Il disturbo ossessivo-compulsivo generalmente insorge in giovane età, intorno ai 20 anni, la maggior parte dei pazienti esordisce prima dei 25 anni. La prevalenza delle persone che soffriranno di questo disturbo nel corso della loro vita è del 2/3 %, e sembra essere presente anche una importante predisposizione familiare (l’ereditabilità è stimata intorno al 45%).

 

Esperienza e significati negli ossessivi

 

Andiamo ora ad approfondire come prende forma e su quali significati si articola la dimensione dell’esperienza dei pazienti ossessivi. Partiamo quindi dai loro pattern familiari, che spesso sembrano avere delle caratteristiche riconoscibili.
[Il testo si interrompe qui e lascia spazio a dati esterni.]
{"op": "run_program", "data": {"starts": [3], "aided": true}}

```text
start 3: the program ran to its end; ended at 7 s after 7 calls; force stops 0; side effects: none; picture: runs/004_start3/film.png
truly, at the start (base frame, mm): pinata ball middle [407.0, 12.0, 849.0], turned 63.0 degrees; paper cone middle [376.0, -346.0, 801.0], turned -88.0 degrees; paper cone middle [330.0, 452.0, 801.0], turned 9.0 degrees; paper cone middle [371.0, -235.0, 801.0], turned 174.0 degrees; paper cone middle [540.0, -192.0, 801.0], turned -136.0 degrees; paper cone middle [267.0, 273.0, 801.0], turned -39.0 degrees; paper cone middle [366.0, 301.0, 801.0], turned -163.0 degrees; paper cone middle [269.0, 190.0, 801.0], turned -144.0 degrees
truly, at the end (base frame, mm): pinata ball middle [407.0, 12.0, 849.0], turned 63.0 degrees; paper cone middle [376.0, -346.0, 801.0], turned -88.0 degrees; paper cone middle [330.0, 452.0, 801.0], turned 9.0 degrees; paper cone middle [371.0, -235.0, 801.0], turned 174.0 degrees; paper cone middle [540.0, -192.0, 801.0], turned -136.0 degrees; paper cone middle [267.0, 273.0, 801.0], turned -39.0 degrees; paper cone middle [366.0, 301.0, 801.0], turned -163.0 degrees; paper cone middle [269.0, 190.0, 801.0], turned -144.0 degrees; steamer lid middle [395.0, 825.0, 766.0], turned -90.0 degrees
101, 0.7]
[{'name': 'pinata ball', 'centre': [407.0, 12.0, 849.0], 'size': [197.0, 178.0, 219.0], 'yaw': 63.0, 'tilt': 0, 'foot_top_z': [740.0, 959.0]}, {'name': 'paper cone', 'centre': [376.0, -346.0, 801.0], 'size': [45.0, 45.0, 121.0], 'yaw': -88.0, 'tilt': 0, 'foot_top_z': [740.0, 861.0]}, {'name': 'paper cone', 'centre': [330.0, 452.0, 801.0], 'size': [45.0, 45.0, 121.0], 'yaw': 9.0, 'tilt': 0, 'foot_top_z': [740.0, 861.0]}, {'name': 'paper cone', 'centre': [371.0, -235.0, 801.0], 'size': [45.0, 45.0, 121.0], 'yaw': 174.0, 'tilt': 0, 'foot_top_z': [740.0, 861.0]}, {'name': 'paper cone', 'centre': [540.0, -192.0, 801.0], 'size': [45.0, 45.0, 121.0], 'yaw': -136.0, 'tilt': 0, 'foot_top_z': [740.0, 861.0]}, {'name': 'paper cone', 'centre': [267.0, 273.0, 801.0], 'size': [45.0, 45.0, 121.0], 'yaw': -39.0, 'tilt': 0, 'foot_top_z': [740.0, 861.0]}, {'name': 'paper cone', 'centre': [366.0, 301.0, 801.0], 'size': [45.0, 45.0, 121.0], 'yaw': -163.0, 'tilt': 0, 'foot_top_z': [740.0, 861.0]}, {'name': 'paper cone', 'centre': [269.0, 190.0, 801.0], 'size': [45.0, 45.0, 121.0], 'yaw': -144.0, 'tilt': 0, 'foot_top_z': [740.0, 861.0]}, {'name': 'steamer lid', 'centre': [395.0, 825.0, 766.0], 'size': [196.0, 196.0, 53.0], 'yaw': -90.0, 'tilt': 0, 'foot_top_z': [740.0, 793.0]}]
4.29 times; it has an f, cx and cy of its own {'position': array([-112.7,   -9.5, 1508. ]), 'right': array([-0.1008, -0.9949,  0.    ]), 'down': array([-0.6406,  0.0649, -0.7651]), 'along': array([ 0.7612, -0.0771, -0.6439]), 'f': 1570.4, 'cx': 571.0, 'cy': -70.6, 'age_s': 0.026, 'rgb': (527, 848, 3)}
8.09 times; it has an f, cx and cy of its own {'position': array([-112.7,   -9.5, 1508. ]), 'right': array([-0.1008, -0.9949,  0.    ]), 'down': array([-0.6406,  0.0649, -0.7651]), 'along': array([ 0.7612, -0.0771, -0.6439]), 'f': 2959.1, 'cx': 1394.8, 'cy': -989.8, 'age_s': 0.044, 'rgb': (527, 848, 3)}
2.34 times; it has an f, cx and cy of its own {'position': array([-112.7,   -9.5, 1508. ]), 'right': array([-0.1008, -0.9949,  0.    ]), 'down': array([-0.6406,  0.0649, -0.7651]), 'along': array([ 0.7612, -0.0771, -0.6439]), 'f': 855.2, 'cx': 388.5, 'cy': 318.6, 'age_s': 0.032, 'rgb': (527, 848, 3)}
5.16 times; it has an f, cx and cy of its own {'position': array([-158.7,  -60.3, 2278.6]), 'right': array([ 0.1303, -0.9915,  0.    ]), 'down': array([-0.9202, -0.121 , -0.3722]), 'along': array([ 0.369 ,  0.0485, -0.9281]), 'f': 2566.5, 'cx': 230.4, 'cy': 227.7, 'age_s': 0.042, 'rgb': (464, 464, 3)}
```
La famiglia in cui crescono gli ossessivi è spesso caratterizzata da genitori affettivamente freddi, sempre molto esigenti, senza essere emotivamente supportavi. In queste famiglie si ritrovano spesso aspetti educativi rigidi, che utilizzano a volte la violenza e l’umiliazione come metodi pedagogici, e che tendono a trattare i bambini come piccoli adulti. Nelle loro storie familiari è frequente un rapporto con le figure genitoriali caratterizzato da forte ambivalenza, con l’ evocazione di sentimenti contrastanti (come amore e odio, paura e rabbia, ammirazione e rancore), che, appunto per essere antitetici e simultanei, fanno fatica a prendere forma. La componente affettiva dell’accudimento è di regola  ‘mascherata’ da rigide regole educative e prescrizioni comportamentali (spesso incomprensibili agli occhi del bambino).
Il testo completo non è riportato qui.